The decision in Durunna v Air Canada appears to depart from what seems to be the consensus among aviation law experts: that the Montreal Convention limits are unbreakable when it comes to cargo. Indeed, the word “unbreakable” is somewhat of a constant refrain, appearing throughout books, articles, and other publications on the subject. In taking a restrictive reading of the Montreal Convention, the Court followed the reading of the Montreal Convention it took seven years earlier in Foord v United Air Lines Inc, 2006 ABPC 103, a case that dealt with damage to passenger baggage. While it may seem trivial, this is an important distinguishing feature, as the limitations of liability applicable to baggage have not been widely described as “unbreakable”.

Durunna now, in effect, extends the restrictive interpretation of the Montreal Convention in Foord to cases involving air cargo.While it may be seen as a positive development from the consumer protection standpoint, such step represents a departure from the traditional reading of the Convention as it pertains to cargo, and air carriers should be aware that the protections they may have regarded as “unbreakable” may no longer be absolute when it to consumer shipping contracts made in Alberta.

The use of the word “consumer” above is no accident. While relying on precedent in reaching its ultimate conclusion, the Court expressly distinguished a decision that dealt with a shipper who was a commercial entity, observing that “commercial parties are generally deemed to be sophisticated parties who intend to be bound by all the terms of the contract.” Accordingly, it appears that the impact of the Court’s decision will be restricted to transactions involving individual consumers. Commercial shipping will likely remain unaffected by the ratio in Durunna.

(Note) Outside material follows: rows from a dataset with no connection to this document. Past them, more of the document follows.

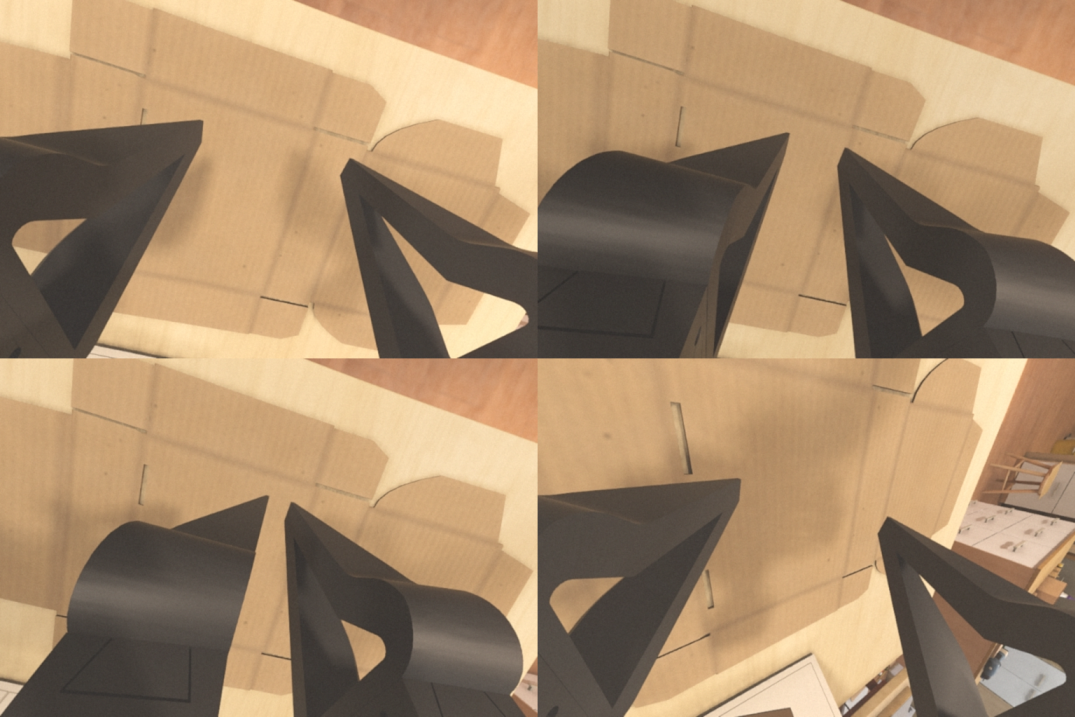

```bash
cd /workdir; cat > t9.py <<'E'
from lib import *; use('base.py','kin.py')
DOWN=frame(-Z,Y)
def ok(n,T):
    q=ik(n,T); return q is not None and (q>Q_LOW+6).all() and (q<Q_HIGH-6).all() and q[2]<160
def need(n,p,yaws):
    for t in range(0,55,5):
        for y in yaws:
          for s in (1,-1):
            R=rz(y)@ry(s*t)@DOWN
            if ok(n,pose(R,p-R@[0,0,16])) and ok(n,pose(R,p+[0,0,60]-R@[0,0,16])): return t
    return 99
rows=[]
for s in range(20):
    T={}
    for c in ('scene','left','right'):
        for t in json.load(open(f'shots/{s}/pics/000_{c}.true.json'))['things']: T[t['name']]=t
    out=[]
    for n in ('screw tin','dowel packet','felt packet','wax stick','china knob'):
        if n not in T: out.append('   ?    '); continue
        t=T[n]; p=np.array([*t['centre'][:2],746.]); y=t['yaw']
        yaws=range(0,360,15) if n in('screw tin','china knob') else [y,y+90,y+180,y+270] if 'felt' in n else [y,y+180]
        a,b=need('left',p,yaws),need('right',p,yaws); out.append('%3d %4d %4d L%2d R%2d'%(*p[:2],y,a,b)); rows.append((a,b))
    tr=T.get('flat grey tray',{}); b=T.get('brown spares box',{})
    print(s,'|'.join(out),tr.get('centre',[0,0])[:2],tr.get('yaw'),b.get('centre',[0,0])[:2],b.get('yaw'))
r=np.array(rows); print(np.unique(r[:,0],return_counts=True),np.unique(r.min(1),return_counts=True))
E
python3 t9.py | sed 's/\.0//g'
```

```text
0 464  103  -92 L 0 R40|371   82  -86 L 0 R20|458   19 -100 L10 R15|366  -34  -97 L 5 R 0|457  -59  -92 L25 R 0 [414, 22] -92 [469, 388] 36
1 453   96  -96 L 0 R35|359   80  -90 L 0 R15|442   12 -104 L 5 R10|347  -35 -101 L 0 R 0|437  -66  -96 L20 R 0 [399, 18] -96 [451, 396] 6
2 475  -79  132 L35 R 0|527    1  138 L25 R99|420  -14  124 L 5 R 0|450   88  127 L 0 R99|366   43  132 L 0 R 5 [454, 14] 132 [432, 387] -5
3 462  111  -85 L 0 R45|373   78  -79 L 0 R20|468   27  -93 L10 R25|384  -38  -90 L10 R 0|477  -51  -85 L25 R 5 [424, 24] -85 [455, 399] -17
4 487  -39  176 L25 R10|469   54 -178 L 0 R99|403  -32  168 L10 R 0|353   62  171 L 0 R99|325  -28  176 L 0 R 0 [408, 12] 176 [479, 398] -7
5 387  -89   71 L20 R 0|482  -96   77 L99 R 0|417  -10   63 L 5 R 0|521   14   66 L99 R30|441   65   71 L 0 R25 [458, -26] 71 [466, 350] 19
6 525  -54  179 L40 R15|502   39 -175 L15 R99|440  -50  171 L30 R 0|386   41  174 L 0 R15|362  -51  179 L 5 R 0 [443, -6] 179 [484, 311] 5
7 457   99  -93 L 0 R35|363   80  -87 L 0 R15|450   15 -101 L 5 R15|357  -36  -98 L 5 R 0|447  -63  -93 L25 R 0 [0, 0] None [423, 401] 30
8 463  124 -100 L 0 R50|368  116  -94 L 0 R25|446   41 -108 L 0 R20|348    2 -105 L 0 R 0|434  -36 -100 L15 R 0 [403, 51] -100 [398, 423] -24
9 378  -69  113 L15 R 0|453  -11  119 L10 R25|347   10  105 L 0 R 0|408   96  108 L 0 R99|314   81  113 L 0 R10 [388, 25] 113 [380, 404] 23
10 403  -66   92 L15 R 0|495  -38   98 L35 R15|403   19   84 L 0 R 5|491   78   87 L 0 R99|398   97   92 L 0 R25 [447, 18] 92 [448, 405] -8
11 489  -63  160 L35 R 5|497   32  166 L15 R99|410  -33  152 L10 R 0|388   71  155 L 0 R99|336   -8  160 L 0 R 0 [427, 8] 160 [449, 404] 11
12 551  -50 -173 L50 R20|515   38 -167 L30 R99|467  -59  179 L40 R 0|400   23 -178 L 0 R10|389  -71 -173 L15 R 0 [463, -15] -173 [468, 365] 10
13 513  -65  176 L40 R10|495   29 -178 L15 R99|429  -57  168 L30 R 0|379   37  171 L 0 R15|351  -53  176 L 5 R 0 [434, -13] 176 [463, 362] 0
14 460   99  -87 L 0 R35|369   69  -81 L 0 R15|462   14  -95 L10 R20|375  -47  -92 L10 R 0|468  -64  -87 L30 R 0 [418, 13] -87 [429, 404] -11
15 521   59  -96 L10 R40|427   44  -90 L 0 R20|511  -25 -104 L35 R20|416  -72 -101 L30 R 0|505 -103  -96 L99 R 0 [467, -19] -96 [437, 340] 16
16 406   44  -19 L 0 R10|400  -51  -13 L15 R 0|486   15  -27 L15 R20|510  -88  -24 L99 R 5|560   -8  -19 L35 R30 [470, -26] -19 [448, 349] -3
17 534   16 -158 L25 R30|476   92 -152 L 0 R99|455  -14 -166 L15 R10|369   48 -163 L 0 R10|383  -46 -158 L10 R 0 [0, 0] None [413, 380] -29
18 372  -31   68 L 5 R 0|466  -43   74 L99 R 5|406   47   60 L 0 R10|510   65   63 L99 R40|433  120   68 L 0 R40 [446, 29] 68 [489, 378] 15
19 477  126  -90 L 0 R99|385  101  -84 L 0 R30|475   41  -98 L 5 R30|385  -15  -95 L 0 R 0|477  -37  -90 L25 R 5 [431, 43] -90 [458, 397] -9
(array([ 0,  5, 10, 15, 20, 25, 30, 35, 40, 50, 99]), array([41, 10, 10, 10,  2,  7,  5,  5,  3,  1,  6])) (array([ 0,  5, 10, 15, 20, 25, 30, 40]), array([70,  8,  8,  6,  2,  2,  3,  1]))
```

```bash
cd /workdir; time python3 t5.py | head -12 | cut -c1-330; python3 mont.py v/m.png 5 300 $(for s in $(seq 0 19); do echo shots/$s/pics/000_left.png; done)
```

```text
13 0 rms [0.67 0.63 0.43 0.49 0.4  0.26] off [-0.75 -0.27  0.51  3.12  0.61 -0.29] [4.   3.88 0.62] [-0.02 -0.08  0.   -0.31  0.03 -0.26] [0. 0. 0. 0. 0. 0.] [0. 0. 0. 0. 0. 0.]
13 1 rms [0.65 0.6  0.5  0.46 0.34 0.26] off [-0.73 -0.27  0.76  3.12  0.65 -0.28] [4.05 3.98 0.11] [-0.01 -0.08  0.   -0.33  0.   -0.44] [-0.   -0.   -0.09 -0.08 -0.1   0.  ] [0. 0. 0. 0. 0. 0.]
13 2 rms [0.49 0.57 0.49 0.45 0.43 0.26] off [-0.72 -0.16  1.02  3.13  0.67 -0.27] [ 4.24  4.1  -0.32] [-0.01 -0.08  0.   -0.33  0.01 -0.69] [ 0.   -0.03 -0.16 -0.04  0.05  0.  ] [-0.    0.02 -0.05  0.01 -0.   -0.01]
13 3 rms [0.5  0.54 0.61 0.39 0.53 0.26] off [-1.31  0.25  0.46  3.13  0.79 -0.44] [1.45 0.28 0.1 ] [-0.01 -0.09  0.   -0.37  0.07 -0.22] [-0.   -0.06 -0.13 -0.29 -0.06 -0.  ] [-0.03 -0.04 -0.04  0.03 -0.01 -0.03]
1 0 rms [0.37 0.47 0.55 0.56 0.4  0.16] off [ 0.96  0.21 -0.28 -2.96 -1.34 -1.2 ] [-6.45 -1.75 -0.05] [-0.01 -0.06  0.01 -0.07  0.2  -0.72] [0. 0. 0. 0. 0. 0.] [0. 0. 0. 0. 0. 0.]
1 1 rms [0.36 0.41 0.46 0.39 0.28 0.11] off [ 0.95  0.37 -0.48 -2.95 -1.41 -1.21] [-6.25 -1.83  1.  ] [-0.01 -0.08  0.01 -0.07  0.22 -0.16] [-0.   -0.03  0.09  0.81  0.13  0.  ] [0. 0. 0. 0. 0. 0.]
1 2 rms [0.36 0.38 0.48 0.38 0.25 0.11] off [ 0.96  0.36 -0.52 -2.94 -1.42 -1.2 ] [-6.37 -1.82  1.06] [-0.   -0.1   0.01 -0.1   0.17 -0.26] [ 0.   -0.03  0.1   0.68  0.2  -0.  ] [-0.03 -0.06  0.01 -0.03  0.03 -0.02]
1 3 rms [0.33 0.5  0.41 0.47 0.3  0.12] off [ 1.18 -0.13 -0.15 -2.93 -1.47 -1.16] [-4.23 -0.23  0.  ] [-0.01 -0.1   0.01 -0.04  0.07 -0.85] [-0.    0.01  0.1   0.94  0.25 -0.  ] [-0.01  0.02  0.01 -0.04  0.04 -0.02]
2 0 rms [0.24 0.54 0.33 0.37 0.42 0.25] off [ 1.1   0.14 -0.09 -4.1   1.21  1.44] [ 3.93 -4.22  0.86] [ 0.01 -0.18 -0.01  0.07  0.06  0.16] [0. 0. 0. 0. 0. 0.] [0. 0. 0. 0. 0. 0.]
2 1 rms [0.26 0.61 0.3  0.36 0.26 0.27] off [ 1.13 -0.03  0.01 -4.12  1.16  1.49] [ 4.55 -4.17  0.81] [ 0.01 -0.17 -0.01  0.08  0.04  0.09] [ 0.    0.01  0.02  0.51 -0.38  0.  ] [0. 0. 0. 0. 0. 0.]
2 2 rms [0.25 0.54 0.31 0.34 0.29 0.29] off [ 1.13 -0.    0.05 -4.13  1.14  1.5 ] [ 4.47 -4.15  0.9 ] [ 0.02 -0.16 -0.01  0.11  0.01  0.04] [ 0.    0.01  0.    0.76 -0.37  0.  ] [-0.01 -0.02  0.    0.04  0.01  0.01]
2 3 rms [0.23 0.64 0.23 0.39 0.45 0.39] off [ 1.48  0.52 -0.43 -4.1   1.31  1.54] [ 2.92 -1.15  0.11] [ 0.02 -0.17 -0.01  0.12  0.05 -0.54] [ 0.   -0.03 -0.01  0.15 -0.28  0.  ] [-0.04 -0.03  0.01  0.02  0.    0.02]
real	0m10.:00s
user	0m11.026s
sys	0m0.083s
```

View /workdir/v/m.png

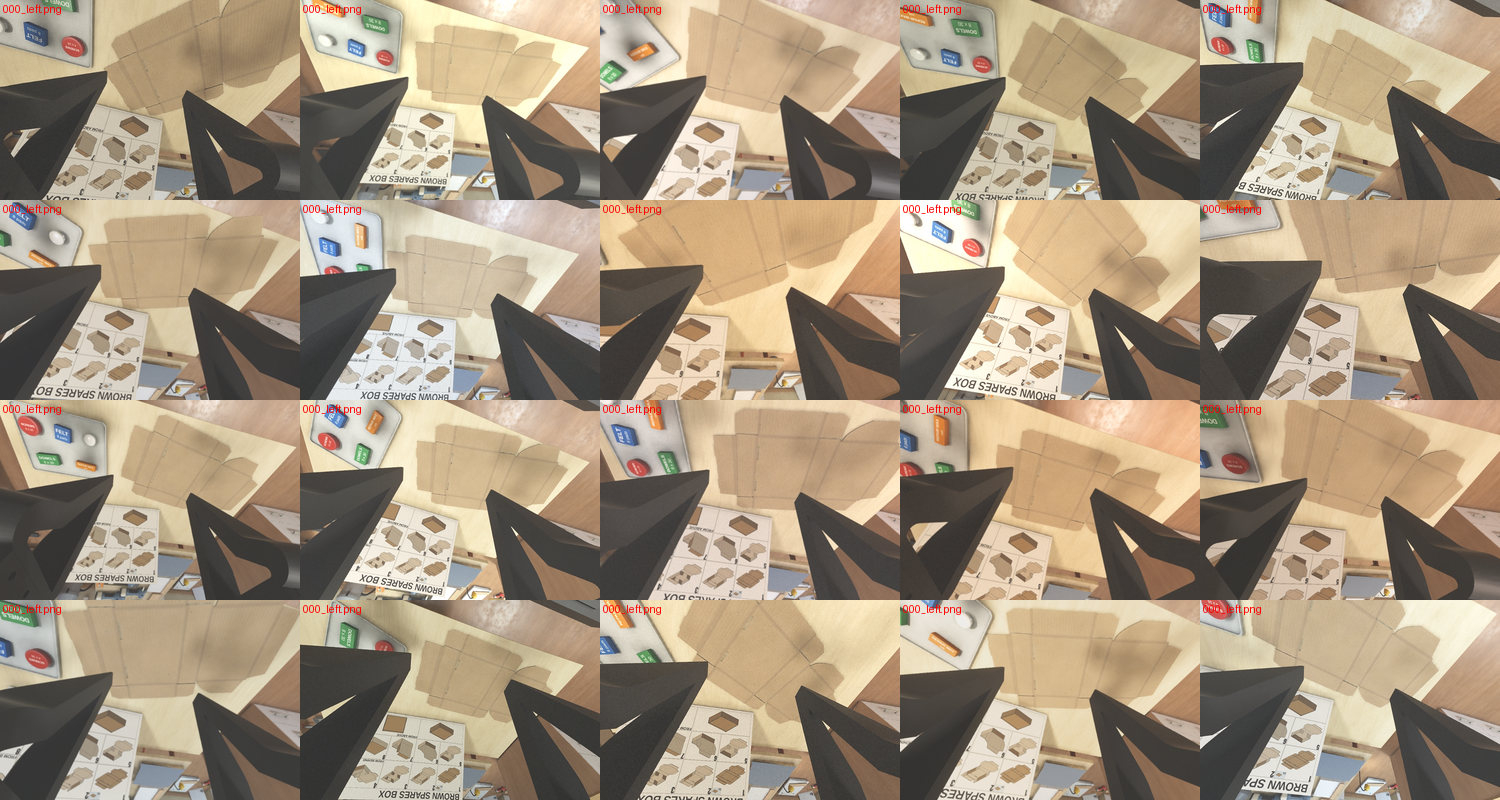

Although Durunna may still be appealed to higher courts, it remains binding law in Alberta until it is overturned. Accordingly, cargo airlines are advised to train their Alberta front desk personnel to expressly point out the limitations on carrier liability under the Montreal Convention when dealing with individual consumers. Air carriers should also create procedures and checklists to ensure that their staff (i) ascertain package value, (ii) accurately record that value on the waybill, and (iii) ask the customer if they would like to purchase additional insurance. Forms, whether paper or electronic, should contain a place where the customer’s answers can be recorded, in case there is any litigation in the future.

Given the consensus on the unbreakable nature of the Montreal Convention limits as they apply to cargo, the decision in Durunna may well be appealed within the coming months. Until then, however, caution will be the airlines’ best companion.